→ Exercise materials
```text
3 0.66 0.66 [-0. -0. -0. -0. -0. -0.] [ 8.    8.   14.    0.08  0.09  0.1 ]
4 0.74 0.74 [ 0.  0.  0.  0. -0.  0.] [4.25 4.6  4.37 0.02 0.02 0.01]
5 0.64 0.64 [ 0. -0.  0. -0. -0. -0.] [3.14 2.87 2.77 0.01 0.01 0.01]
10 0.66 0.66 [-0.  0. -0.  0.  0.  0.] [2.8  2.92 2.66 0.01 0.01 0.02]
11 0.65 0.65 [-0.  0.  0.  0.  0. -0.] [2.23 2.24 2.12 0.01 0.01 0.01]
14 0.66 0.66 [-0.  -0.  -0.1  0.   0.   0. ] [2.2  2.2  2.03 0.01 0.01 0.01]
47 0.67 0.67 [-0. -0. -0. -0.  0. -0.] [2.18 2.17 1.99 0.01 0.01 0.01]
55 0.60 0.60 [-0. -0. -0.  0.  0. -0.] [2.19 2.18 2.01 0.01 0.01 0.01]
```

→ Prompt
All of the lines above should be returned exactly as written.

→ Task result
```text
3 0.66 0.66 [-0. -0. -0. -0. -0. -0.] [ 8.    8.   14.    0.08  0.09  0.1 ]
4 0.74 0.74 [ 0.  0.  0.  0. -0.  0.] [4.25 4.6  4.37 0.02 0.02 0.01]
5 0.64 0.64 [ 0. -0.  0. -0. -0. -0.] [3.14 2.87 2.77 0.01 0.01 0.01]
10 0.66 0.66 [-0.  0. -0.  0.  0.  0.] [2.8  2.92 2.66 0.01 0.01 0.02]
11 0.65 0.65 [-0.  0.  0.  0.  0. -0.] [2.23 2.24 2.12 0.01 0.01 0.01]
14 0.66 0.66 [-0.  -0.  -0.1  0.   0.   0. ] [2.2  2.2  2.03 0.01 0.01 0.01]
47 0.67 0.67 [-0. -0. -0. -0.  0. -0.] [2.18 2.17 1.99 0.01 0.01 0.01]
55 0.60 0.60 [-0. -0. -0.  0.  0. -0.] [2.19 2.18 2.01 0.01 0.01 0.01]
```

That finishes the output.